Small is good. Small is all.
What are you contemplating lately? What’s swirling in your brain, your body? What are you giving your precious thoughts to? What is occupying you, gnawing at you? Feel free to share in the comments if you’d like to. Thanks, as always, for being here.
△ I read everything Jia Tolentino writes
△ Downloading and then (a week later after realizing it’s just another way to zap my attention by doing the same thing in a new place) uninstalling Threads
△ This super simple slaw we’ve been making lots
△ This recent scene of my girl & her stuffed goose, on expired 35mm film:
To more wandering — more wondering.
With care,
Lisa
Talking about self-forgetfulness reminds me of the Mary Oliver line... “love yourself / then forget it / then, love the world”

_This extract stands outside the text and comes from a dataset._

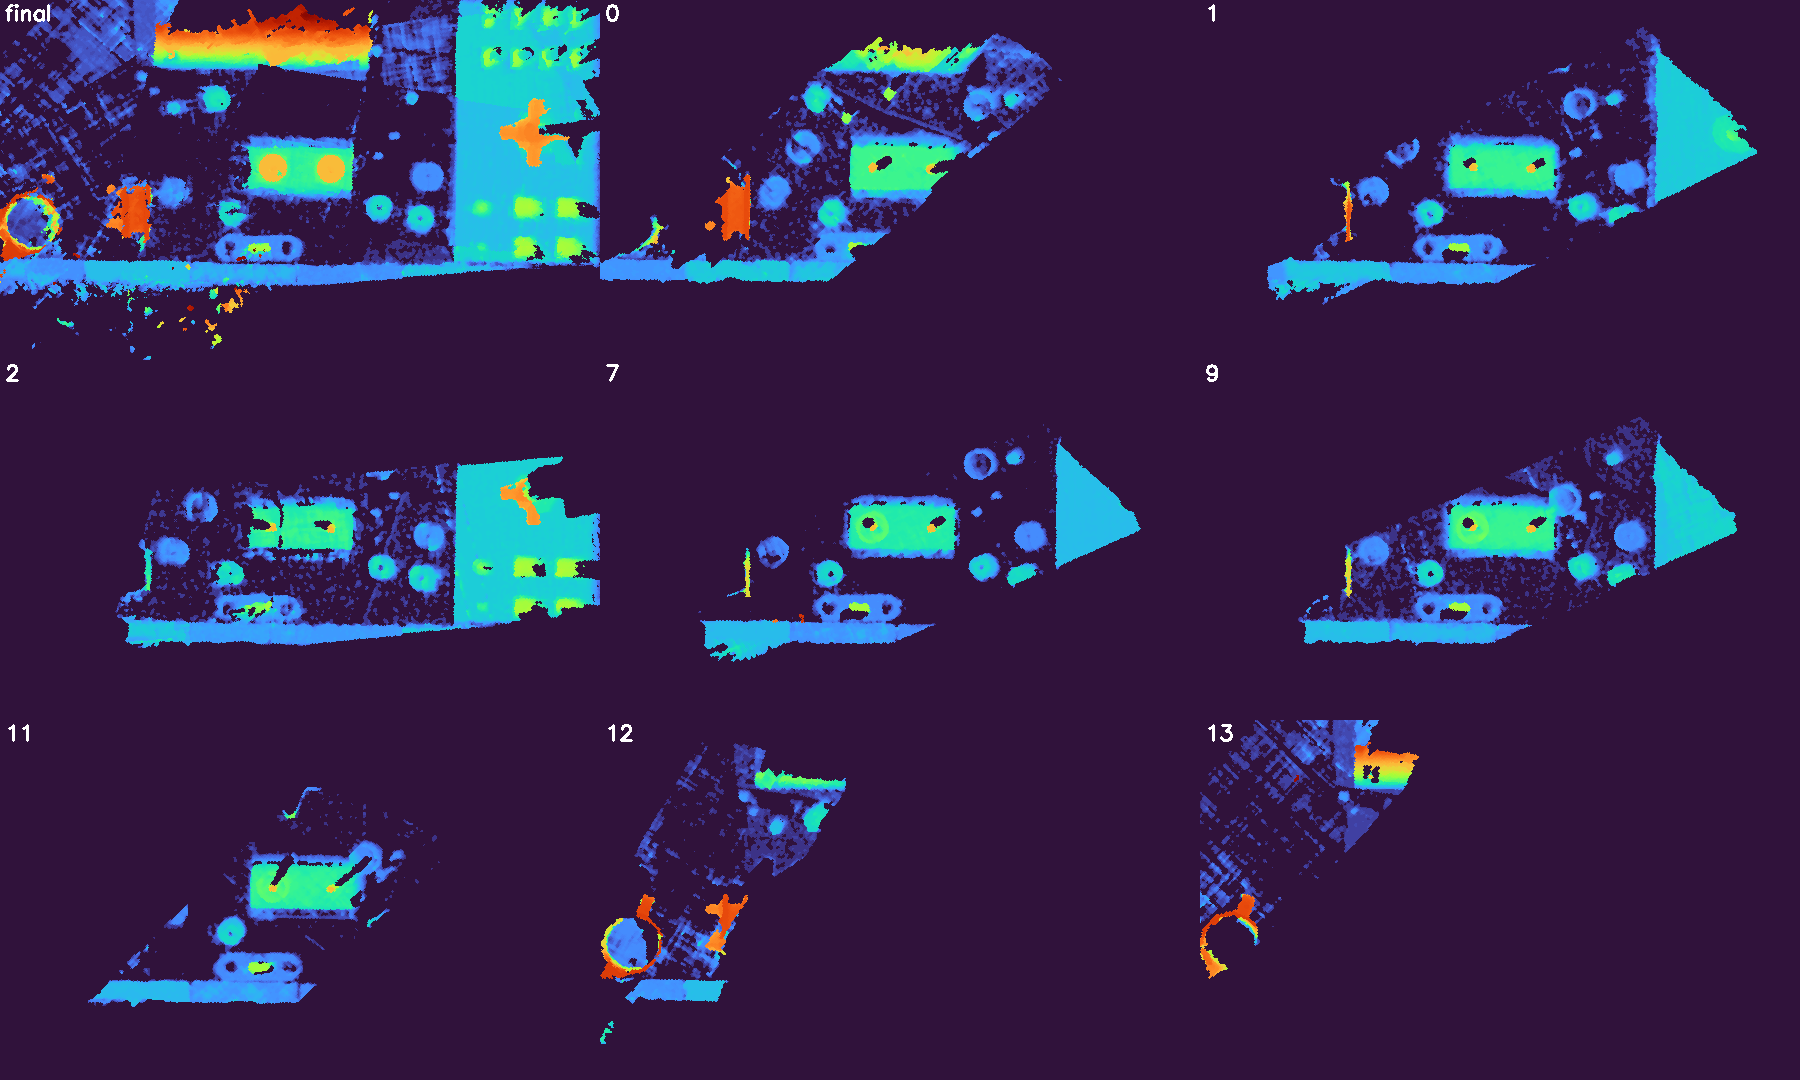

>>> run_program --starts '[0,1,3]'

Lisa thank you so, so much for sharing this. Every post, you always manage to articulate things so beautifully, with so much care and incredible humanity. Your words are a true relief, I feel my shoulders dropping as you again and again remind me what's possible — ease, peace, relief, all of it. I've known what I hold and have been so aware of it but also quite intimidated by it, it really is a weight to hold and, as you say, the ignorance would have been easier, but not right-er. Saying that.. I've actually just today started my own Substack after being so endlessly inspired over the past year by you and your generosity here and your love here has given me the balm I needed after feeling so vulnerable! I am just so grateful for you and your words. Thank you over and over. I hope you know just how much you are appreciated.